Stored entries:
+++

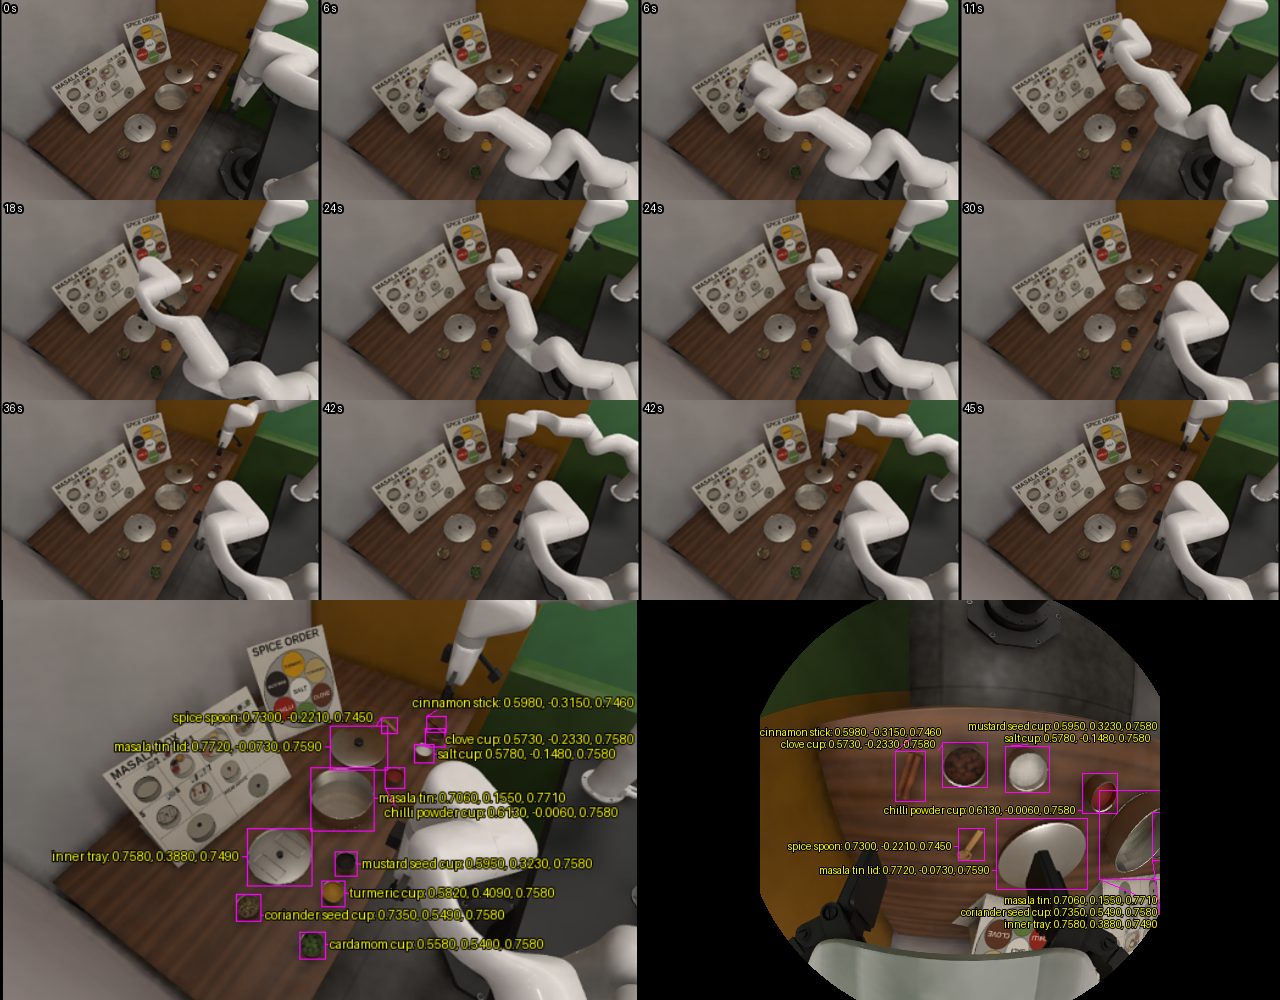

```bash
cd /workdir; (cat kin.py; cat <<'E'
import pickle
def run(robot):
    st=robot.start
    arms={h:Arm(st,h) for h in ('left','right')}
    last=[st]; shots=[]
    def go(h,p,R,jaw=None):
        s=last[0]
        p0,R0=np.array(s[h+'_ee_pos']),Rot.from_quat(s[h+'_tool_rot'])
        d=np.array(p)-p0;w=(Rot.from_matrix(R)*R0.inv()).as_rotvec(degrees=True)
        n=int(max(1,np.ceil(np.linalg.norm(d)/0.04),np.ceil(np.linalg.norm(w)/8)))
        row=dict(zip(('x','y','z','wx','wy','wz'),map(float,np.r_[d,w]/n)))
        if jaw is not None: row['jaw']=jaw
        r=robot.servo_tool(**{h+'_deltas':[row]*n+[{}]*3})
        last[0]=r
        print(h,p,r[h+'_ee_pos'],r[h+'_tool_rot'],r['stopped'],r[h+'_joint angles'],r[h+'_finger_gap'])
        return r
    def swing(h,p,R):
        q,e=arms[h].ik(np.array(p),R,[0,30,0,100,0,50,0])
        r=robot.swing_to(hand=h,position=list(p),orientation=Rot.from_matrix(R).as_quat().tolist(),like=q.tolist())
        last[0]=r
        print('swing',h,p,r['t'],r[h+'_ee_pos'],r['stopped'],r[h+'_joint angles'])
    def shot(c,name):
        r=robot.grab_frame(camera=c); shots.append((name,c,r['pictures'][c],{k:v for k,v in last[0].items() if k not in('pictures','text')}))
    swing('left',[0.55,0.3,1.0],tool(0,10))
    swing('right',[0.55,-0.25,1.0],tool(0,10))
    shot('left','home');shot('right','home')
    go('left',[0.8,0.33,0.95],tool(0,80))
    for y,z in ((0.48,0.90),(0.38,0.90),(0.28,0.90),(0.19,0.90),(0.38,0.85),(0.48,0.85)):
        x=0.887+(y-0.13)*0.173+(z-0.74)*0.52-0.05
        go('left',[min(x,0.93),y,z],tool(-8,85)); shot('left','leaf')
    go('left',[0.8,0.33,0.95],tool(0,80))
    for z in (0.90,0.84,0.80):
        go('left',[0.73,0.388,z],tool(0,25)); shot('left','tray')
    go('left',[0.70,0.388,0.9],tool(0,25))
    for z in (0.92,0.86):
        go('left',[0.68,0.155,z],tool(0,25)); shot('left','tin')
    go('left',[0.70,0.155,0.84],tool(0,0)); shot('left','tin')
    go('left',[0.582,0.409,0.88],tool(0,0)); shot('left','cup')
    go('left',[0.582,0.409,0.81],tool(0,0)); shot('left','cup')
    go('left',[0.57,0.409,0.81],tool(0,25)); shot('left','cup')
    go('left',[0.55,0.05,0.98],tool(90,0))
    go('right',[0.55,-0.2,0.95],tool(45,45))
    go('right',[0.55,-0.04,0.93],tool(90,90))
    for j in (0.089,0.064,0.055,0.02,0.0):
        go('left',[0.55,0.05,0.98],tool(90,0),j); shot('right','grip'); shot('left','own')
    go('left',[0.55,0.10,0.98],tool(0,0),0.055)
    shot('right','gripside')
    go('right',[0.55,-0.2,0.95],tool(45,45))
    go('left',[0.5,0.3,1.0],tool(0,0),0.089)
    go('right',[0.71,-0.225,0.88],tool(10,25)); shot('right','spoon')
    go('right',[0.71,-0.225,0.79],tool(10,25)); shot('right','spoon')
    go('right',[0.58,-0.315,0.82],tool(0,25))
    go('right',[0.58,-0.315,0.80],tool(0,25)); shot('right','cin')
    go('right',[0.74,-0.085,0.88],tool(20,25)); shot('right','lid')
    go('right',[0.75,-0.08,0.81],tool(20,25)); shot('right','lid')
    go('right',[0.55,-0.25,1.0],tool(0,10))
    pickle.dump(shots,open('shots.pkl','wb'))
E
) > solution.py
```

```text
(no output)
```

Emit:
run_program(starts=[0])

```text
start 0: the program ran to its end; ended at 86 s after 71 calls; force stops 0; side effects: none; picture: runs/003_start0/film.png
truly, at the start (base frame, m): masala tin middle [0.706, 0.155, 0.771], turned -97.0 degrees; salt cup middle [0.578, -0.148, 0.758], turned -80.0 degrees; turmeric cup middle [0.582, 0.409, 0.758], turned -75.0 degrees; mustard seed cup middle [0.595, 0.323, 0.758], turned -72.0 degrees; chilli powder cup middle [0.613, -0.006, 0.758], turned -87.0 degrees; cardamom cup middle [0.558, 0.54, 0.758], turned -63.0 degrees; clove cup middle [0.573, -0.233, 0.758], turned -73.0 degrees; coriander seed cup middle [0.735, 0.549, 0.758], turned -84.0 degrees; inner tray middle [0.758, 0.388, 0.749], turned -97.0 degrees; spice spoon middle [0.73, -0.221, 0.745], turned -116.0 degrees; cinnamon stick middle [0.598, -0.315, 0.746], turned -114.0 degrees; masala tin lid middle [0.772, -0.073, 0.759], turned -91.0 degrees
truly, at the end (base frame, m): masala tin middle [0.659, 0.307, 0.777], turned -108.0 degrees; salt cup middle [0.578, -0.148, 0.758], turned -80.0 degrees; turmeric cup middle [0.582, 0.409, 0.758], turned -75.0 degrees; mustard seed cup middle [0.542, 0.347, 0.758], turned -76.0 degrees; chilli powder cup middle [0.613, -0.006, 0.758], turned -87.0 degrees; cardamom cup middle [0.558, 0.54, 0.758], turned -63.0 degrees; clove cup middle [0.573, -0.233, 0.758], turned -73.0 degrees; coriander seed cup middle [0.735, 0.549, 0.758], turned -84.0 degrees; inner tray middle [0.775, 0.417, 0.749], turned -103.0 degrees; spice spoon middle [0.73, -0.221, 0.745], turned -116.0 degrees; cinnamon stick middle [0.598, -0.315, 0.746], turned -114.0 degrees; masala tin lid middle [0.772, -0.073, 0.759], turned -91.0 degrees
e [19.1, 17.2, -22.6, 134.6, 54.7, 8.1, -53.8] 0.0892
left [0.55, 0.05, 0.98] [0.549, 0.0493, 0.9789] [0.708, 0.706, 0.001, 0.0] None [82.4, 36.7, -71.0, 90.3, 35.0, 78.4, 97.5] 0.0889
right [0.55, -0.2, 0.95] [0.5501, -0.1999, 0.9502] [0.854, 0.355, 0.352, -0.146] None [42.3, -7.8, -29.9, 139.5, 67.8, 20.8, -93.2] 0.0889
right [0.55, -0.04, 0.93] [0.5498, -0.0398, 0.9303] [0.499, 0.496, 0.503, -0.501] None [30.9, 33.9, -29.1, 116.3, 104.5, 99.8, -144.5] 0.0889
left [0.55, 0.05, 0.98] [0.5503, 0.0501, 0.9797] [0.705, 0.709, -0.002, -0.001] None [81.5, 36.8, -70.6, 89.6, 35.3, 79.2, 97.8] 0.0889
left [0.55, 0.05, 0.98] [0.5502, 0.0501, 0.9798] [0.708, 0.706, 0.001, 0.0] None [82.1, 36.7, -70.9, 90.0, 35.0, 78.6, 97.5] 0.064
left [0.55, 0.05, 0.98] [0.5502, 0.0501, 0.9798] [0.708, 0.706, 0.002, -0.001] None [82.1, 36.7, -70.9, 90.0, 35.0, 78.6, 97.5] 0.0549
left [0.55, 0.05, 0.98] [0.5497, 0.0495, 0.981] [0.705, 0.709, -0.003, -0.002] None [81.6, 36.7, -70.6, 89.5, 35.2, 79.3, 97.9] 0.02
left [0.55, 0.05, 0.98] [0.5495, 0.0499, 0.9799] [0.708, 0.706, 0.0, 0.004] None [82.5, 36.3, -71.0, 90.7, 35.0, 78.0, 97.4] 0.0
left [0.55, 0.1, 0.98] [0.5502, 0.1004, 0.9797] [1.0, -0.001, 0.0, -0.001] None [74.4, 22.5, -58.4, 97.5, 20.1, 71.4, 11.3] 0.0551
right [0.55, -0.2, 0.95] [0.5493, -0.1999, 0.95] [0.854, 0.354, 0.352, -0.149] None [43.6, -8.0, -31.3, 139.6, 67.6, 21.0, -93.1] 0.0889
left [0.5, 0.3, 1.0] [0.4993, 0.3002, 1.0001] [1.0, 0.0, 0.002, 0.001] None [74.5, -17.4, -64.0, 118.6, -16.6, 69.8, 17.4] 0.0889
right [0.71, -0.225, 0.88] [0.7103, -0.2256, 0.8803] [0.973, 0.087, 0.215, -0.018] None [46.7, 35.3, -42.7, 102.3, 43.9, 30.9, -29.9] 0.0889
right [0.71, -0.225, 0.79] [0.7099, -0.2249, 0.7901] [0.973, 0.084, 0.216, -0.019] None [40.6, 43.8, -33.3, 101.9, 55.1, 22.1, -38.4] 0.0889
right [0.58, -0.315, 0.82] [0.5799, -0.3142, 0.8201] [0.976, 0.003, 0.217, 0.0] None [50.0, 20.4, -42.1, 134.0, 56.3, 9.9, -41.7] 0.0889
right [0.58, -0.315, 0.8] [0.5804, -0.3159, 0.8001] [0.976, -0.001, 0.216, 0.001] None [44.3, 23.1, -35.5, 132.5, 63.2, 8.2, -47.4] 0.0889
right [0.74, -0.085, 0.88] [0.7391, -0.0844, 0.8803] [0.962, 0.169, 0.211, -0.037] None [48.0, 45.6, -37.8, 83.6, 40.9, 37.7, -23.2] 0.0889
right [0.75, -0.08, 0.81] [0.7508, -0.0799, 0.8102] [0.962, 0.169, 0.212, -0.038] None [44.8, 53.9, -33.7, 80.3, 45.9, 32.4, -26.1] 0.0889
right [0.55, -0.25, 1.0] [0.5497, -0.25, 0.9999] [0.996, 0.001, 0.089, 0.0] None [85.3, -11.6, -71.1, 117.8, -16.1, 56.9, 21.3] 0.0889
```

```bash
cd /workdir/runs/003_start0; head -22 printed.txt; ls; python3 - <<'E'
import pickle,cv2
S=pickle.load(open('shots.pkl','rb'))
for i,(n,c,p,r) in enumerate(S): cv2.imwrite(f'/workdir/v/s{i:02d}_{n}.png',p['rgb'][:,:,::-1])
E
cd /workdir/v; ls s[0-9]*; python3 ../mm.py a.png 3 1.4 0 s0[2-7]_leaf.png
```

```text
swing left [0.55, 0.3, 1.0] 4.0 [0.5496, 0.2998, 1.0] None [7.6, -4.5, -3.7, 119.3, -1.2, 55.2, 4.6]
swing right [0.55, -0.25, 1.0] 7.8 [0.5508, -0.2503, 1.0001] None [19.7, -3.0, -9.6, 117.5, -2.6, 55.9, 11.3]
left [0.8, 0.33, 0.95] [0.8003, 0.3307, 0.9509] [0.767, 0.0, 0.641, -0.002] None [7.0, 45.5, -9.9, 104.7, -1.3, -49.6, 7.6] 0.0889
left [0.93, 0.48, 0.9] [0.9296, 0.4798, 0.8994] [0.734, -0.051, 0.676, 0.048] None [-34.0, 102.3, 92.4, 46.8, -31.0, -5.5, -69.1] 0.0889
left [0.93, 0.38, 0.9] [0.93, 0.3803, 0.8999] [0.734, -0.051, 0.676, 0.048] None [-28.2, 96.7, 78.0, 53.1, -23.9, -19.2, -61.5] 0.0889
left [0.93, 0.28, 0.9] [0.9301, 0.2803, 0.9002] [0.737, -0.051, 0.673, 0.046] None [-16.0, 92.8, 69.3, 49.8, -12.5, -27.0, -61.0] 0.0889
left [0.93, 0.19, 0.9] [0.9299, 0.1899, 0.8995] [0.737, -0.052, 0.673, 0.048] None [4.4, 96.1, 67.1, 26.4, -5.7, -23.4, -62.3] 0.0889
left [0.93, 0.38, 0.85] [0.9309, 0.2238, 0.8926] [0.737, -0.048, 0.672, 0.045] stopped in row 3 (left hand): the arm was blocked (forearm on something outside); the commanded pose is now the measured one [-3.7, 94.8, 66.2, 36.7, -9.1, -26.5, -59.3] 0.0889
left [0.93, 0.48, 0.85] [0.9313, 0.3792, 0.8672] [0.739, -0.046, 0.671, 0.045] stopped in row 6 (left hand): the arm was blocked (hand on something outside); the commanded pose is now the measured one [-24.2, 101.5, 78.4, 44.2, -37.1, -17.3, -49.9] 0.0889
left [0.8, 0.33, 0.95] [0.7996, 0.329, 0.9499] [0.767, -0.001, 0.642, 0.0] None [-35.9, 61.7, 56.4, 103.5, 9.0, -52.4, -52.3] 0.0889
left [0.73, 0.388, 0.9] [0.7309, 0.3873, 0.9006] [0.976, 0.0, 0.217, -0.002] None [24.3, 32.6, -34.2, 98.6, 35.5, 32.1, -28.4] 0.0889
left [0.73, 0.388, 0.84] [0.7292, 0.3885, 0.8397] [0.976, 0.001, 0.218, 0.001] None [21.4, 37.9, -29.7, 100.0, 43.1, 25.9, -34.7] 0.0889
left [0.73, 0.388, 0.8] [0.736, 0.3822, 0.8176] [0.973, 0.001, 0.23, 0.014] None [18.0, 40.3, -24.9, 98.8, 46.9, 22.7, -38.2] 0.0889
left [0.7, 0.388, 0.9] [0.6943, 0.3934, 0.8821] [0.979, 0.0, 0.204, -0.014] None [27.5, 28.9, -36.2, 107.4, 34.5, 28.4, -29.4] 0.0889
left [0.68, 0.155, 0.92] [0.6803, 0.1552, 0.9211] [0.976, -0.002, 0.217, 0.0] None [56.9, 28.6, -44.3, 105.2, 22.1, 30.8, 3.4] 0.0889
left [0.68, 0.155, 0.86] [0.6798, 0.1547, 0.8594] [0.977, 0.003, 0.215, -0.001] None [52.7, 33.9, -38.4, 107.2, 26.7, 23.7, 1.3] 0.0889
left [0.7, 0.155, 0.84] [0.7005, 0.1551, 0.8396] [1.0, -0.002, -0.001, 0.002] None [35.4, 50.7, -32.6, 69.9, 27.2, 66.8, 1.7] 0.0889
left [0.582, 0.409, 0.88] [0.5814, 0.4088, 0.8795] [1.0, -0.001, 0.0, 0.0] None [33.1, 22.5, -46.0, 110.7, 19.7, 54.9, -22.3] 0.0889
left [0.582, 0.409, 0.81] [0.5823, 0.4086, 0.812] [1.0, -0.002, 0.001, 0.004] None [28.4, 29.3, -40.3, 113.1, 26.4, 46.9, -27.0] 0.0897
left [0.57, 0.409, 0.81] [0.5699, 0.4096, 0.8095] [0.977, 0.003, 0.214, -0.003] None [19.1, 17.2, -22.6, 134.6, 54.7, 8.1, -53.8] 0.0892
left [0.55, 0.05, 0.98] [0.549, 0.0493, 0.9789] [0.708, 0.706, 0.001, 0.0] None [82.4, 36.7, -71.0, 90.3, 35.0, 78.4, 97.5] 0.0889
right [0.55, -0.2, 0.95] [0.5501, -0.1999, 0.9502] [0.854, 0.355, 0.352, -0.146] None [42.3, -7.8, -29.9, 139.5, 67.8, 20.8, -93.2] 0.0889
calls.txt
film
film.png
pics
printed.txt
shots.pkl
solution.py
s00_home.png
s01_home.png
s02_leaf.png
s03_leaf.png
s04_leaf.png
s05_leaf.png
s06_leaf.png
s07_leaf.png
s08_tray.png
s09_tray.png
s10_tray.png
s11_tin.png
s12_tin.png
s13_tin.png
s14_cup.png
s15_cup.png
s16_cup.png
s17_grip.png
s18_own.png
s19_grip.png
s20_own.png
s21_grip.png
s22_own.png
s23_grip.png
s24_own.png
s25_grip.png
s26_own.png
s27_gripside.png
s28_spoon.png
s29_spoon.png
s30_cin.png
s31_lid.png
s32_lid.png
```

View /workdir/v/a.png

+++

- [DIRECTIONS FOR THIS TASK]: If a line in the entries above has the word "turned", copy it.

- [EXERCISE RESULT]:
truly, at the start (base frame, m): masala tin middle [0.706, 0.155, 0.771], turned -97.0 degrees; salt cup middle [0.578, -0.148, 0.758], turned -80.0 degrees; turmeric cup middle [0.582, 0.409, 0.758], turned -75.0 degrees; mustard seed cup middle [0.595, 0.323, 0.758], turned -72.0 degrees; chilli powder cup middle [0.613, -0.006, 0.758], turned -87.0 degrees; cardamom cup middle [0.558, 0.54, 0.758], turned -63.0 degrees; clove cup middle [0.573, -0.233, 0.758], turned -73.0 degrees; coriander seed cup middle [0.735, 0.549, 0.758], turned -84.0 degrees; inner tray middle [0.758, 0.388, 0.749], turned -97.0 degrees; spice spoon middle [0.73, -0.221, 0.745], turned -116.0 degrees; cinnamon stick middle [0.598, -0.315, 0.746], turned -114.0 degrees; masala tin lid middle [0.772, -0.073, 0.759], turned -91.0 degrees
truly, at the end (base frame, m): masala tin middle [0.659, 0.307, 0.777], turned -108.0 degrees; salt cup middle [0.578, -0.148, 0.758], turned -80.0 degrees; turmeric cup middle [0.582, 0.409, 0.758], turned -75.0 degrees; mustard seed cup middle [0.542, 0.347, 0.758], turned -76.0 degrees; chilli powder cup middle [0.613, -0.006, 0.758], turned -87.0 degrees; cardamom cup middle [0.558, 0.54, 0.758], turned -63.0 degrees; clove cup middle [0.573, -0.233, 0.758], turned -73.0 degrees; coriander seed cup middle [0.735, 0.549, 0.758], turned -84.0 degrees; inner tray middle [0.775, 0.417, 0.749], turned -103.0 degrees; spice spoon middle [0.73, -0.221, 0.745], turned -116.0 degrees; cinnamon stick middle [0.598, -0.315, 0.746], turned -114.0 degrees; masala tin lid middle [0.772, -0.073, 0.759], turned -91.0 degrees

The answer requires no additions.